As a result, technology policy has moved from ministries of IT to the highest levels of national strategy. The United States’ CHIPS Act, China’s self-reliance drive, and Europe’s digital sovereignty agenda – all reflect that technological capability defines geopolitical agency. It is within this global reordering that India’s approach stands out as structurally ambitious, as it is no longer confined to software exports or start-up valuations, and is now also about data centres, chips, energy, talent, and governance being built at a national scale.

Experiencing one of the fastest expansions of digital infrastructure, it is estimated thatIndia’s investments in data centres will approach $100 billion over a decade, driven by AI workloads, cloud migration, and data localisation requirements. These facilities are not merely commercial assets; they are strategic nodes that anchor data sovereignty, cyber resilience, and economic continuity. The scale of electricity demand alone is forcing long-term planning around grids, renewables, and urban infrastructure, demonstrating that digital capacity is now embedded in national planning.

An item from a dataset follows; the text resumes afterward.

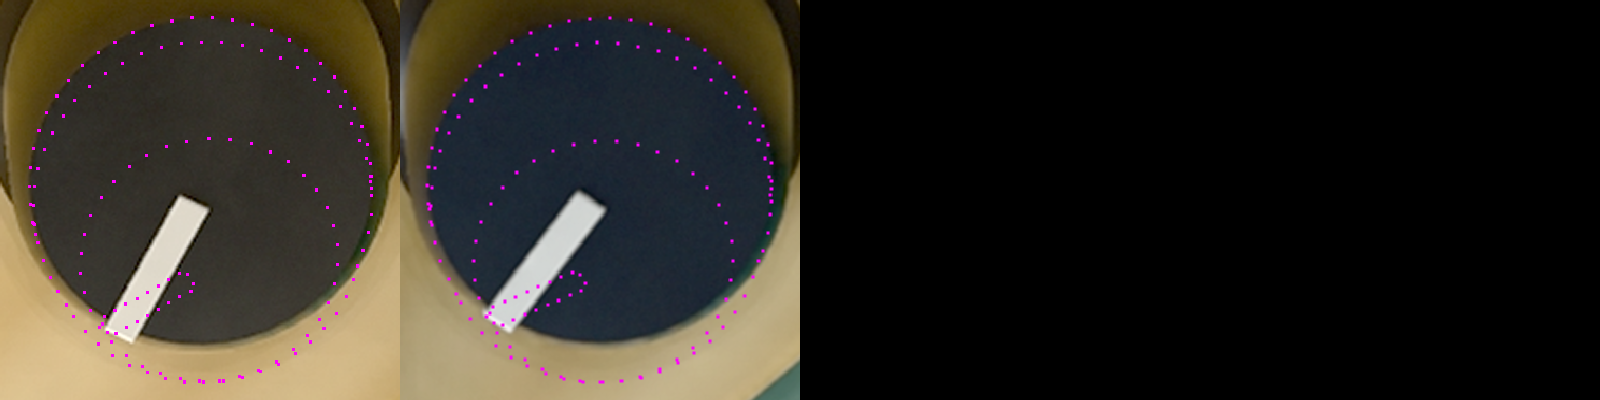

Equally noteworthy is India’s push into the semiconductor industry. For decades, India remained at the periphery of chip manufacturing despite being a design powerhouse. That gap is now being consciously closed as multiple fabrication and packaging units have been approved, backed by state support and global partnerships. The goal is not autarky, but calculated insulation, ensuring that India is never again a captive to global supply shocks in a sector that underpins defence, mobility, healthcare, and AI.

Further, unlike smaller tech hubs or authoritarian models of digital control, India is building technological capacity for a population of over 1.4 billion while upholding an open digital public infrastructure. Platforms such as Aadhaar, UPI, and the expanding India Stack reveal how digital systems can concurrently enable inclusion, efficiency, and innovation. This creates a domestic market large enough to sustain indigenous AI models, cloud platforms, and semiconductor demand – a luxury few nations possess.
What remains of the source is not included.